Wednesday, 1 September 2010

A Story
Mood:  incredulous
Topic: War on Drugs (and kids)
Once upon a time there was a man. After he was a man, he became an attorney. But the trouble started while he was still a man, because he was greedy and lazy and very dishonest. He wanted things but he didn't know how to get them, so he became an Attorney.

Then one day he became aware of something. Parents (who had earned things) were in conflict with their children. He began to see how he could use the weaknesses of the children to make the conflict worse. Then the parents wouldn't have anyone to give their things to when they died. If the parents trusted him, why they would put their things under his care and since the children were now disfunctional (with his help) there would be no one but him to have all those things.

Then it happened! He found out that a man with many things had a wife who was easily influenced and very selfish and could be tricked into doing almost anything if she thought someone else could be blamed and and she would get the wealth (at least most of it)  the man had earned. And maybe even make sure that the man died! Just a few days later, the wealthy man died!

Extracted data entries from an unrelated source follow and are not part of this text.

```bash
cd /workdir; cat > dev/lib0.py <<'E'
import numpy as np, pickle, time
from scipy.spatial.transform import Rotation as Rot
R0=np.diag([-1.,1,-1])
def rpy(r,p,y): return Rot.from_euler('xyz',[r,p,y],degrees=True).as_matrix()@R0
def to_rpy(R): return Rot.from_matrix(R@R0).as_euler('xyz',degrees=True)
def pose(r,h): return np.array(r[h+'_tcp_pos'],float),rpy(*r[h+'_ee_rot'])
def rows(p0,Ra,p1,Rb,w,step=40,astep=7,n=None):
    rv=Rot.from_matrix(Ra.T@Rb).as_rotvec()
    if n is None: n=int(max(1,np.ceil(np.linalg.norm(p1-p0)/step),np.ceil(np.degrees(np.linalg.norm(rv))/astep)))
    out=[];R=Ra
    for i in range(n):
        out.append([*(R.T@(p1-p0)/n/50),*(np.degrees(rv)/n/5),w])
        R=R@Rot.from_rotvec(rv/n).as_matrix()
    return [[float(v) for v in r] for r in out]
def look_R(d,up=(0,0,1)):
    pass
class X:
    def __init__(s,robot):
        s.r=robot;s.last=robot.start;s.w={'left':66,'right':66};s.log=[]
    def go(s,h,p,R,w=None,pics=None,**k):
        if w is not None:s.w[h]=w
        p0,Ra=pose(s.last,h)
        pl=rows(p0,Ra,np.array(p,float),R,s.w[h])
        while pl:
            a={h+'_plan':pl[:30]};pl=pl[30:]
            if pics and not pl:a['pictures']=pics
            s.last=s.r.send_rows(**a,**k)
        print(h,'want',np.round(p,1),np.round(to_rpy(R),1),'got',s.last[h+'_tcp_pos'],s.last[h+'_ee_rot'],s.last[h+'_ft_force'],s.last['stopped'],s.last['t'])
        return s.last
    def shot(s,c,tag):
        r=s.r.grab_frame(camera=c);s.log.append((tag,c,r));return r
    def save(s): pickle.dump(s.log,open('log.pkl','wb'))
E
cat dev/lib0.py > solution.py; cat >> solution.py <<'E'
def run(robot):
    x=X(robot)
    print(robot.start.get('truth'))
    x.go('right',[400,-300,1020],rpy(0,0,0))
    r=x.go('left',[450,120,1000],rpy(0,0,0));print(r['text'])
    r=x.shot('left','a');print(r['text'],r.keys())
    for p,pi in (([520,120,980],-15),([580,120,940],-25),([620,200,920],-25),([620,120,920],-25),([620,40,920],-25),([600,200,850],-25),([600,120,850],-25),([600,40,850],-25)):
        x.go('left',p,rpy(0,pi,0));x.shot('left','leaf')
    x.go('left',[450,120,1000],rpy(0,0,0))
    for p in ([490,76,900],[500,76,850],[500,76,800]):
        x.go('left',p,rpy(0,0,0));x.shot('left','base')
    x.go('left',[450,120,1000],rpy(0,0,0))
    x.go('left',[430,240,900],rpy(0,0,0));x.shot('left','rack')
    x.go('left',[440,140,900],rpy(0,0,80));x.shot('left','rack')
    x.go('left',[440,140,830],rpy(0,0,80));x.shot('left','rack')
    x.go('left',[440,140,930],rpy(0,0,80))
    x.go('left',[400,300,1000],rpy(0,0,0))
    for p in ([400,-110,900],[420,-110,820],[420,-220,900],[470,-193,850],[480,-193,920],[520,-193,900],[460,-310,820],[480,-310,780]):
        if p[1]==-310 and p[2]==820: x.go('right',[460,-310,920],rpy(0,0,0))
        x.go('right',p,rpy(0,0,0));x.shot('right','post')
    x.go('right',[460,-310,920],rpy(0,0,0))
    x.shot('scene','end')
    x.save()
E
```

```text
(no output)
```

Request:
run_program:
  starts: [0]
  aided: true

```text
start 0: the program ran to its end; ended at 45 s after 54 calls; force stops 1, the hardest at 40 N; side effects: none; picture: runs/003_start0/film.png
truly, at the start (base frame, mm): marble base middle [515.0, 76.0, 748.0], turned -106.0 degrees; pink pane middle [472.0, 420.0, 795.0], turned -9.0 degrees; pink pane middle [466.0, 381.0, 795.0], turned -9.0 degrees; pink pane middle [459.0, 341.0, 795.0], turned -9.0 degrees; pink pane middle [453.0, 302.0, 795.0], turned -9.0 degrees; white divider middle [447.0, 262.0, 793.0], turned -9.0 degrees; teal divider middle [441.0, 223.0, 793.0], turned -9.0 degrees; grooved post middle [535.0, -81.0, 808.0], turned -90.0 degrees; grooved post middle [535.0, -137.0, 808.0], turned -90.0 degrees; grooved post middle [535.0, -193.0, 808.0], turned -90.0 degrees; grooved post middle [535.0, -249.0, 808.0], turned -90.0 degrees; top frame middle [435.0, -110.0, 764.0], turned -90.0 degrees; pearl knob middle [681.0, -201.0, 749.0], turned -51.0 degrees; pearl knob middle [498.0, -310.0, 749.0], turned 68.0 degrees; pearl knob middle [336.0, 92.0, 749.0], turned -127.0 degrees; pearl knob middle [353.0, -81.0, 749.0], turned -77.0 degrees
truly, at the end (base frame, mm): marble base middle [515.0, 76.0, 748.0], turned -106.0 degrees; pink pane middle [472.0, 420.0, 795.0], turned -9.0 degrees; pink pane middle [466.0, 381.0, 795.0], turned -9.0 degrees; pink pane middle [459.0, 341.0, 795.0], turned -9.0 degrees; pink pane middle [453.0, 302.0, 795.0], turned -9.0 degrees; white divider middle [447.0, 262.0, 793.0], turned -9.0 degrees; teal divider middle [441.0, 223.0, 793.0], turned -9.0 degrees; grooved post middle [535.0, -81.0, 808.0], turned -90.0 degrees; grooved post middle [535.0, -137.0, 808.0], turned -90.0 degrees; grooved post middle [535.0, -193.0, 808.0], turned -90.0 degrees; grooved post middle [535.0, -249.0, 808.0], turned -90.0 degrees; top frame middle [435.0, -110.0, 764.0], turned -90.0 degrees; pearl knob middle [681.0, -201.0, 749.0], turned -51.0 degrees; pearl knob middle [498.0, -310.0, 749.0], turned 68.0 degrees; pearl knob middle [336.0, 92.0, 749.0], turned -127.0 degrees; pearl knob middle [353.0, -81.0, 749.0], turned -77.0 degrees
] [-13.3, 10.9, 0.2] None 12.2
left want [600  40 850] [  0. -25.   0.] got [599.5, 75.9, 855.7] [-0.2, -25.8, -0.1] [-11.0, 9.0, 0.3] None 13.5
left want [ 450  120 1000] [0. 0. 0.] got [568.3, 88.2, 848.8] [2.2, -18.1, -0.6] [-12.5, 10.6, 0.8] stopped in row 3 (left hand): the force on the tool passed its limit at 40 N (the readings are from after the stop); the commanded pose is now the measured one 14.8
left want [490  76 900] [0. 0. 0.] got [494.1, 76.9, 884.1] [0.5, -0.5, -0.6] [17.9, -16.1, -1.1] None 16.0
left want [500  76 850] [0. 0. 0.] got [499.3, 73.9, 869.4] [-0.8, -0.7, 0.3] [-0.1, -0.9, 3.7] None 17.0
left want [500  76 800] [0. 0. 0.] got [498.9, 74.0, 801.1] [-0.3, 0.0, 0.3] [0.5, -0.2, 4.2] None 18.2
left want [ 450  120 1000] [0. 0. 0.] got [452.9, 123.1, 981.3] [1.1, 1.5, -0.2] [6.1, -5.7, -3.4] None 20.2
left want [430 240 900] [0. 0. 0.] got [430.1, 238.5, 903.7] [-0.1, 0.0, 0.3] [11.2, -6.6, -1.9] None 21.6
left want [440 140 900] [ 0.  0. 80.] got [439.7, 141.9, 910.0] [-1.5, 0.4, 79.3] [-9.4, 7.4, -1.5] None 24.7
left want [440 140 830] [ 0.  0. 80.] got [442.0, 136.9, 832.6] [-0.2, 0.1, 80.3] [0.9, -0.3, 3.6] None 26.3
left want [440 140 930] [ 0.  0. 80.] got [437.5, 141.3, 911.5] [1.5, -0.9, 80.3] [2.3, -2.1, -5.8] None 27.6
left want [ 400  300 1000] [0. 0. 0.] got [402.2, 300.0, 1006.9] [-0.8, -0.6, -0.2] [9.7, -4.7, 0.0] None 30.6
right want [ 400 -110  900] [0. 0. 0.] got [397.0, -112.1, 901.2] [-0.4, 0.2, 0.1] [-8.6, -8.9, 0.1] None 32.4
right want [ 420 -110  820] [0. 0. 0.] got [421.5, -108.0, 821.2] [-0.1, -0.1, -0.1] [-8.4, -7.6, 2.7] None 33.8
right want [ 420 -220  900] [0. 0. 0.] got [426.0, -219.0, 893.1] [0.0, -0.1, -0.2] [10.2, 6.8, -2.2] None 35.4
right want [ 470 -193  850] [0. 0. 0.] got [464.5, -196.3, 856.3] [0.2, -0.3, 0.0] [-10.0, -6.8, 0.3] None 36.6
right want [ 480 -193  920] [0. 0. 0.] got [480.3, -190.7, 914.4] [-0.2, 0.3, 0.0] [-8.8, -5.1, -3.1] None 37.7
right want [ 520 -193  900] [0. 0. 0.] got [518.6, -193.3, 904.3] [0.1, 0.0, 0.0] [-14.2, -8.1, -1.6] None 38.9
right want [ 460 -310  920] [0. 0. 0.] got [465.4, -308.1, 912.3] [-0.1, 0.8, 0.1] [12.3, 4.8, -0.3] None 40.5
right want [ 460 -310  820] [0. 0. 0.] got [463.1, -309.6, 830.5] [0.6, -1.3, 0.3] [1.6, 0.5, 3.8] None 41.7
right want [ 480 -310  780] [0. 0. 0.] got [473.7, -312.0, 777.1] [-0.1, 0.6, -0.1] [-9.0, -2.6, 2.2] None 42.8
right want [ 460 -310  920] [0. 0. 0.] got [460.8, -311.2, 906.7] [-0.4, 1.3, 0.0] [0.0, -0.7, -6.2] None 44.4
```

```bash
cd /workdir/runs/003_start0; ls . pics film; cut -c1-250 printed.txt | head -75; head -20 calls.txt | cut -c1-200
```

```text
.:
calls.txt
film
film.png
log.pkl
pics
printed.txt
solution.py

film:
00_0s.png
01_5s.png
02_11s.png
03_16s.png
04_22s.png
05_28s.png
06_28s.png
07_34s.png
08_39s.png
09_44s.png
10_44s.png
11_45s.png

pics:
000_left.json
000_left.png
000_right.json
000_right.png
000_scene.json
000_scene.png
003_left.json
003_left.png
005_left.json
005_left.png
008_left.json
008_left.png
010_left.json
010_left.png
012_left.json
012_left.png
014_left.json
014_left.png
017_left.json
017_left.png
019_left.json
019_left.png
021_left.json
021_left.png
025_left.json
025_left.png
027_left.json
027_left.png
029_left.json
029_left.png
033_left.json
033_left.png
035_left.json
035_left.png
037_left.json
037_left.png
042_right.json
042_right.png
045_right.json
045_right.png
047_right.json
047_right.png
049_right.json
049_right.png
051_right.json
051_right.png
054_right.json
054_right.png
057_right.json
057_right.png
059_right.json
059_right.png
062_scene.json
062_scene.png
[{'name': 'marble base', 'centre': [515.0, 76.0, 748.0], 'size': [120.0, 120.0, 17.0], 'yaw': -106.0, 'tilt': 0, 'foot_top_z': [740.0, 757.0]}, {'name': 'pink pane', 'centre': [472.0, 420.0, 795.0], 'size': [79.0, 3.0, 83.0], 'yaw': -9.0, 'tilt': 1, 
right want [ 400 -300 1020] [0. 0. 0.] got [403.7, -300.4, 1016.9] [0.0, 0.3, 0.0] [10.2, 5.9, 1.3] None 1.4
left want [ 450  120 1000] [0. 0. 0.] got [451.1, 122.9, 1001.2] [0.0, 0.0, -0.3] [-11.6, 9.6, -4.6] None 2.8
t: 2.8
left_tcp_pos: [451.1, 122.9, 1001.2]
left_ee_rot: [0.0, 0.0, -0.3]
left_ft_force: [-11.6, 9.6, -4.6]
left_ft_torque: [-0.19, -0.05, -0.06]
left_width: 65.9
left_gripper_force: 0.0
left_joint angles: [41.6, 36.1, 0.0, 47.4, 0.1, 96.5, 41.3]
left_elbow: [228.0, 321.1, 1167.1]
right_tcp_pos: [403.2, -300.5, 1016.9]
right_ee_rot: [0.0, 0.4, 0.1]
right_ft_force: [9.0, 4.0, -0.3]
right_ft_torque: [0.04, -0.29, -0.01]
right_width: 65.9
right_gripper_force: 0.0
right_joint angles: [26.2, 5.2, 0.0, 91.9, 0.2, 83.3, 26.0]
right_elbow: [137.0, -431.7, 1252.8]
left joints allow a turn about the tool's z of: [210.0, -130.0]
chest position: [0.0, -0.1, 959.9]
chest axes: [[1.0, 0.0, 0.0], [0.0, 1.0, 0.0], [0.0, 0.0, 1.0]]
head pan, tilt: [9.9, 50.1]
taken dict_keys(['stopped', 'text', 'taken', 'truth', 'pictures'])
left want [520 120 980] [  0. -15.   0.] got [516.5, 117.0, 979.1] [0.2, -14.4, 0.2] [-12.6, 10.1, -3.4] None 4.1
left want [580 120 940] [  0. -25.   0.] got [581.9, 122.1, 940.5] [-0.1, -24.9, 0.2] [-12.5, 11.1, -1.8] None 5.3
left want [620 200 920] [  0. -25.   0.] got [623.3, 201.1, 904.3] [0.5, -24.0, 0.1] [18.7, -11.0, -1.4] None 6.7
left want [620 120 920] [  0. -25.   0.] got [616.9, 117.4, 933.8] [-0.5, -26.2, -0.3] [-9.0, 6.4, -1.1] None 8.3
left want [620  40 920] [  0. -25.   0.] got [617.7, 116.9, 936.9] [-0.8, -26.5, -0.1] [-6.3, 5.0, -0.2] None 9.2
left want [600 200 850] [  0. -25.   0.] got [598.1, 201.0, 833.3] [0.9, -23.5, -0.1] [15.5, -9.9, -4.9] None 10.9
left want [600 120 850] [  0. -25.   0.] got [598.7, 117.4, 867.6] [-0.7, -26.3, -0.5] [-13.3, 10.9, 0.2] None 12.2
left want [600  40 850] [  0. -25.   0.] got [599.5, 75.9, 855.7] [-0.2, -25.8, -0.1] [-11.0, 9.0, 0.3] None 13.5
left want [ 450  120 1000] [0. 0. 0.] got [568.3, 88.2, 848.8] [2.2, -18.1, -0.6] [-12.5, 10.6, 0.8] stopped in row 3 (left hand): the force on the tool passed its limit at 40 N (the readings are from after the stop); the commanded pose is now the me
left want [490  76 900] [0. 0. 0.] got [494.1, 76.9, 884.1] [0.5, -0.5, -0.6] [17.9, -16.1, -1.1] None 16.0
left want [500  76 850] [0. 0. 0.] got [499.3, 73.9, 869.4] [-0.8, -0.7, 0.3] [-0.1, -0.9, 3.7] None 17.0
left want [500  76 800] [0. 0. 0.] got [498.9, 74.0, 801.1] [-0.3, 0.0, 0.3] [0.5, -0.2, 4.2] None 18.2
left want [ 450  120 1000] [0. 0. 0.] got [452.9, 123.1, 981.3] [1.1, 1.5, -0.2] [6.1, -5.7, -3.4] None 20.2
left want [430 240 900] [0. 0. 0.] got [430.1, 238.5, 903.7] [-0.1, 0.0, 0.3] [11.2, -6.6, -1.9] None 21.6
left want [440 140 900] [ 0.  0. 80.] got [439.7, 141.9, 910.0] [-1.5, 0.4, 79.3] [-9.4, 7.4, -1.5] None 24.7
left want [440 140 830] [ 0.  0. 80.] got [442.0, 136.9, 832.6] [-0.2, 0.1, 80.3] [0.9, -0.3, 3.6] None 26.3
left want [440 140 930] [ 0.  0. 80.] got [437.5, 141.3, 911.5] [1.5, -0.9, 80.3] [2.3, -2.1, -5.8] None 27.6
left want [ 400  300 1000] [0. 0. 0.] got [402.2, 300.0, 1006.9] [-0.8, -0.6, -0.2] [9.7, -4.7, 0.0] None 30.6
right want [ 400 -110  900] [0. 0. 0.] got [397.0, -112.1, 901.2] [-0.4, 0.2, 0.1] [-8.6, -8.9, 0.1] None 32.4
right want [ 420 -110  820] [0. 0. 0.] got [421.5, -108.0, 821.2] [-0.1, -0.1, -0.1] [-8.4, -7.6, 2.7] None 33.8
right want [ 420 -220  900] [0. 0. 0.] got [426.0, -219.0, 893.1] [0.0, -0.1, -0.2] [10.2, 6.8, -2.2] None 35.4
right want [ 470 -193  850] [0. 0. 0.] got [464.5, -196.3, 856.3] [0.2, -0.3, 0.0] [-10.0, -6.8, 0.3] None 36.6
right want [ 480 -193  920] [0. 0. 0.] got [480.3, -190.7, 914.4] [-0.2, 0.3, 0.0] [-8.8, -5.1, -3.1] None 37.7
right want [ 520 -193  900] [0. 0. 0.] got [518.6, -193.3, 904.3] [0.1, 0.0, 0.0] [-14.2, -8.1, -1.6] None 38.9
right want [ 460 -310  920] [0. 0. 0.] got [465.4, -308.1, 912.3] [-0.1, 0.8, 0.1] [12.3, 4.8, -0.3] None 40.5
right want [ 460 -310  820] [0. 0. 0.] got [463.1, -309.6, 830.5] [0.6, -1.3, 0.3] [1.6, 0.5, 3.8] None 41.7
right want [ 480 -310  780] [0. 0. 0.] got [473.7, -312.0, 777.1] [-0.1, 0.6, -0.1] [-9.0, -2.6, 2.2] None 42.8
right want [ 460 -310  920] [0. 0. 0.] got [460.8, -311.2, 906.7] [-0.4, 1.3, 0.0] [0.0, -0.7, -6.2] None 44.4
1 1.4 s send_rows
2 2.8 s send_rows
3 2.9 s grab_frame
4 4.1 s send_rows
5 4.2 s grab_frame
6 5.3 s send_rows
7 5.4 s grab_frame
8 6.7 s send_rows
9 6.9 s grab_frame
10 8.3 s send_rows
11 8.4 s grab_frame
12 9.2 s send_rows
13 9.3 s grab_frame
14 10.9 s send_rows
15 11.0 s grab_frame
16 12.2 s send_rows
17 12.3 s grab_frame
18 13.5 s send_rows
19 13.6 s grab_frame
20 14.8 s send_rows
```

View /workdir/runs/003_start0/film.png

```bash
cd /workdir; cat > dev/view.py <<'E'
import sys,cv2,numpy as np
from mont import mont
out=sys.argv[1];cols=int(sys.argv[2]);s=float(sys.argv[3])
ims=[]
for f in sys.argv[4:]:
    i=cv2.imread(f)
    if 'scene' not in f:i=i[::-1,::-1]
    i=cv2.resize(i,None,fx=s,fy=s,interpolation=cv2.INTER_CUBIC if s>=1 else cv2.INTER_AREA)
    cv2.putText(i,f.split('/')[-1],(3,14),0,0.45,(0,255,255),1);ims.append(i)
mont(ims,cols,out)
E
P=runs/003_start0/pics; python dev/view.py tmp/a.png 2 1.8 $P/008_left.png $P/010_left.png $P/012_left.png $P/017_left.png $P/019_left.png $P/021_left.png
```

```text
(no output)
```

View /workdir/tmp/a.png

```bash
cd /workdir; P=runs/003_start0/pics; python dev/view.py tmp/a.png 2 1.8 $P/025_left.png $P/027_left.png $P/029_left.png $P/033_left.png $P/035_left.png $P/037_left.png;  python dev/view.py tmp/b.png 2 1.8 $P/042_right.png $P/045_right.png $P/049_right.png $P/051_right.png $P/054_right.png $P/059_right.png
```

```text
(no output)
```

So the attorney moved so he could pretend to be the wifes friend and she would make him her attorney.  And it worked!

 Now all he had to do was make sure that anyone who was entitled to the dead man's wealth didn't find out what he had done or if they did, they couldn't do anything about it.

To be continued....


Posted by springbrooke at 12:28 AM PDT
Updated: Sunday, 18 November 2012 3:44 PM PST

Sunday, 16 October 2005

Marijuana Prohibition has Failed
Topic: War on Drugs (and kids)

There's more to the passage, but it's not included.